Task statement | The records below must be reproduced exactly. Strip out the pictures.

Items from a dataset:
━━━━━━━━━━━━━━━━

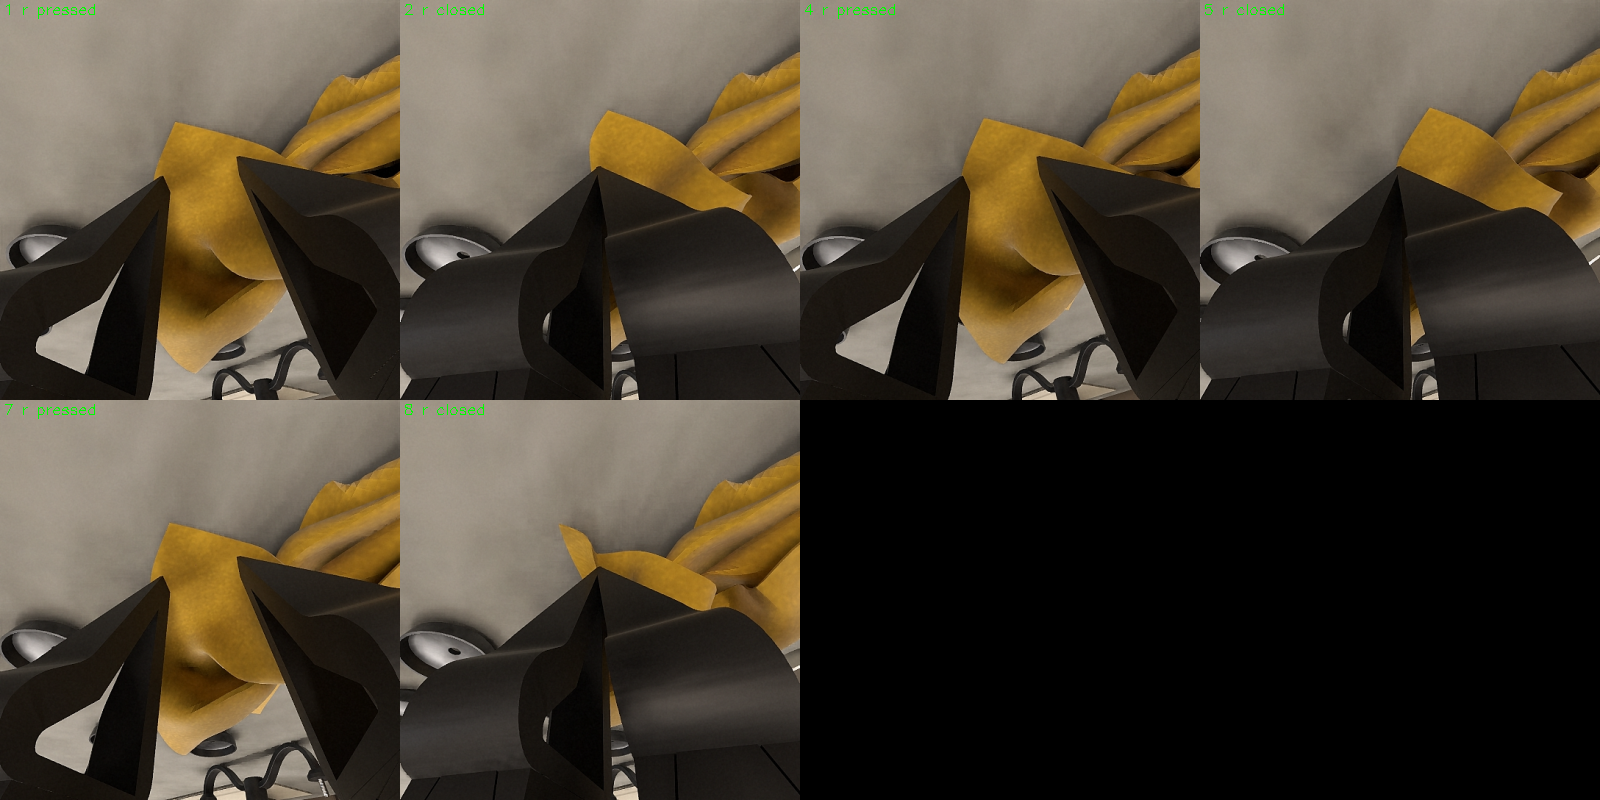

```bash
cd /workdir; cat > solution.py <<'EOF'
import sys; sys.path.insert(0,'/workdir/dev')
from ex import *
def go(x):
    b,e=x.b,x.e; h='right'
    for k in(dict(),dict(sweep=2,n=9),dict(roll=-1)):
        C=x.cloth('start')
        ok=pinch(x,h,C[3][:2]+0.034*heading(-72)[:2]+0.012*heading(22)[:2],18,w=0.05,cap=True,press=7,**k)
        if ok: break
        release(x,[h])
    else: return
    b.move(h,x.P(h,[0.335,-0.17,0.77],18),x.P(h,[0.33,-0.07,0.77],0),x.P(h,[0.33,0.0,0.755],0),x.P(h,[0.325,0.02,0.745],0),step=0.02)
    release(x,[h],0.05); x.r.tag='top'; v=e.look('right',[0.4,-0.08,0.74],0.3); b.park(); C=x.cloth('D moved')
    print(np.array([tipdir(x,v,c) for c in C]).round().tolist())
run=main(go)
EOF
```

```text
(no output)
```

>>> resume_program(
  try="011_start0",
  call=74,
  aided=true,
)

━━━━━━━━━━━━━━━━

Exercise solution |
```bash
cd /workdir; cat > solution.py <<'EOF'
import sys; sys.path.insert(0,'/workdir/dev')
from ex import *
def go(x):
    b,e=x.b,x.e; h='right'
    for k in(dict(),dict(sweep=2,n=9),dict(roll=-1)):
        C=x.cloth('start')
        ok=pinch(x,h,C[3][:2]+0.034*heading(-72)[:2]+0.012*heading(22)[:2],18,w=0.05,cap=True,press=7,**k)
        if ok: break
        release(x,[h])
    else: return
    b.move(h,x.P(h,[0.335,-0.17,0.77],18),x.P(h,[0.33,-0.07,0.77],0),x.P(h,[0.33,0.0,0.755],0),x.P(h,[0.325,0.02,0.745],0),step=0.02)
    release(x,[h],0.05); x.r.tag='top'; v=e.look('right',[0.4,-0.08,0.74],0.3); b.park(); C=x.cloth('D moved')
    print(np.array([tipdir(x,v,c) for c in C]).round().tolist())
run=main(go)
EOF
```

```text
(no output)
```

>>> resume_program(
  try="011_start0",
  call=74,
  aided=true,
)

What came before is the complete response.